Newsletter Volume 34, Number 1, 2019

受賞者からのコメント

顔写真:眞弓 慶

ベストポスター賞を受賞して

塩野義製薬株式会社
開発研究所 薬物動態研究部門
眞弓 慶

 この度は,日本薬物動態学会第33回年会/MDO国際合同学会において,「Successful prediction of human PK profiles for drug candidate selection: Novel modeling for PBPK approach using human iPS cell derived intestinal epithelial cells」というタイトルで,栄誉あるベストポスター賞を賜り,誠に有難うございます.JSSX年会長の玉井郁巳先生,MDO年会長の横井 毅先生をはじめ,ご審査頂きました選考委員の先生方,並びに日本薬物動態学会関係者各位,MDO関係者各位に厚く御礼申し上げます.

 創薬の探索研究段階におけるヒト体内動態(PK)の予測は,臨床投与量の推定,安全性マージンの算定及び薬物間相互作用リスクの把握において極めて重要な情報となります.そこで,我々は低コストかつ高スループットで確度高くヒトPKを予測することを目的として,探索研究段階における生理学的速度論解析(PBPK)の活用を目指してきました.
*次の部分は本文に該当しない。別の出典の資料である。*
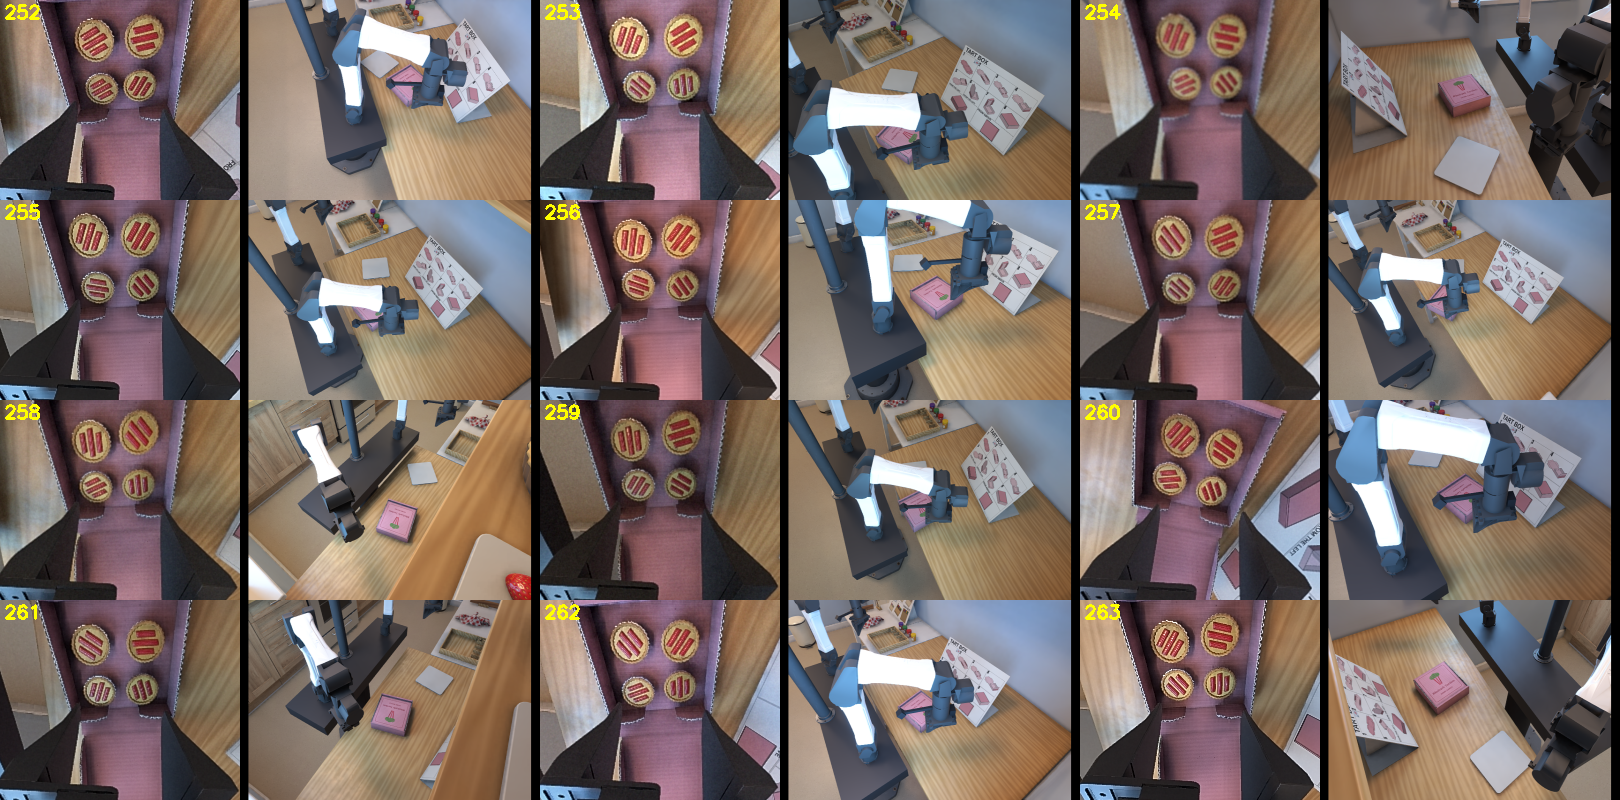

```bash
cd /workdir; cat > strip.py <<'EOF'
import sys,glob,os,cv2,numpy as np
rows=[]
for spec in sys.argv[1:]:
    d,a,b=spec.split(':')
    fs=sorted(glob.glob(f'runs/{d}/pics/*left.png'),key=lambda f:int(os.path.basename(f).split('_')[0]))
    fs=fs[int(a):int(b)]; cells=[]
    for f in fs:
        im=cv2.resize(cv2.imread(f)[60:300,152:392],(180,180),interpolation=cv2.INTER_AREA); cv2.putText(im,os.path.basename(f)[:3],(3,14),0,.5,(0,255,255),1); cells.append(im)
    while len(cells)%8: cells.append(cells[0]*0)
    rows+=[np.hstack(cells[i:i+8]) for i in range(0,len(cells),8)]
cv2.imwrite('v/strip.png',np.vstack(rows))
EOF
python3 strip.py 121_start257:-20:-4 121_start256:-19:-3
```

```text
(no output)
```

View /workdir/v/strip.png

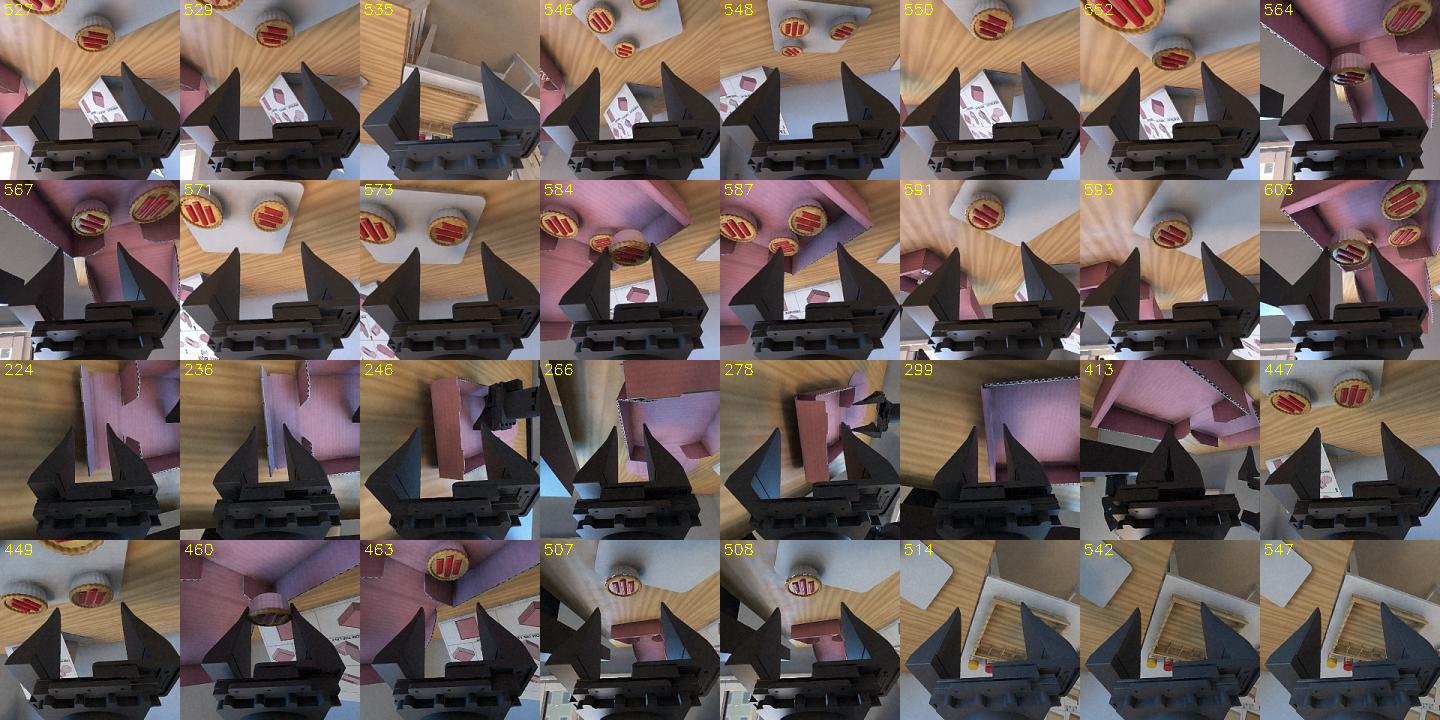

 PBPKモデルは,生理学的環境を模倣した組織コンパートメントを数理学モデルで表現することにより,生体内における化合物の経時的な濃度推移を予測できます.しかし,in vitro試験を基にした従来型のPBPKモデルは,最高血漿中濃度(Cmax),血漿中濃度曲線下面積(AUC0-t)及び生物学的利用率(BA)などの予測確度が実測値と比較して2-3倍以上乖離する報告例も多数あることから,創薬現場で満足のいく予測性ではありません.我々はこの低予測性の原因が,in vitro試験系及びPBPKモデルの堅牢性に起因していることを疑い,吸収,分布及び代謝過程の予測法を見直すことにしました.まず,経口吸収過程では,ヒトiPS由来小腸細胞の膜透過試験により化合物の代謝・能動輸送を考慮した膜透過速度を評価した後,膜透過速度をPBPKモデルの消化管コンパートメントに入力可能な吸収速度定数に変換するための手法を構築しました.また,ヒトの組織移行性予測には,組織構成成分と化合物の物性値等に基づく理論値をラットの組織分布のデータを用いて予測値を補正する新規手法を適応しました.加えて,化合物の消失過程に重要な肝臓コンパートメントでは,細胞内のタンパク非結合率の算出に当たり,従来からのfree理論に基づいた方法ではなく,化合物の生体内挙動をより緻密に再現可能なpH分配仮説及びアルブミン介在性の膜透過を考慮しました.これらのノウハウを包含したPBPKモデルを用いて市販15化合物のヒトPKを予測した結果,Cmax,AUC0-t,BA,最高血漿中濃度到達時間(Tmax)及びトラフ濃度(Clast)の予測結果は平均して実測比2倍以内と極めて高い予測確度を得ることができました.この結果より,本法は,探索研究段階においてヒトPK予測手法の新機軸として活用可能であり,ヒト体内動態の予測結果を基にした化合物選抜や構造最適化といった究極の創薬手法の実現に繋がると考えています.今後は,病態によるPKの変動や薬効標的組織における薬物濃度推移の予測法も検討し,ヒトPK予測の更なる有用性向上に努める予定です.

 最後に,共に研究を遂行しました赤澤貴憲氏,並びに指導を賜りました大西秀一氏,高橋浩治氏,金津卓史氏,鈴木紀子氏,長谷川博司氏,また塩野義製薬株式会社薬物動態研究部門各位,シオノギテクノアドバンスリサーチ株式会社の関連部門各位に,この場をお借りしまして深く感謝を申し上げます.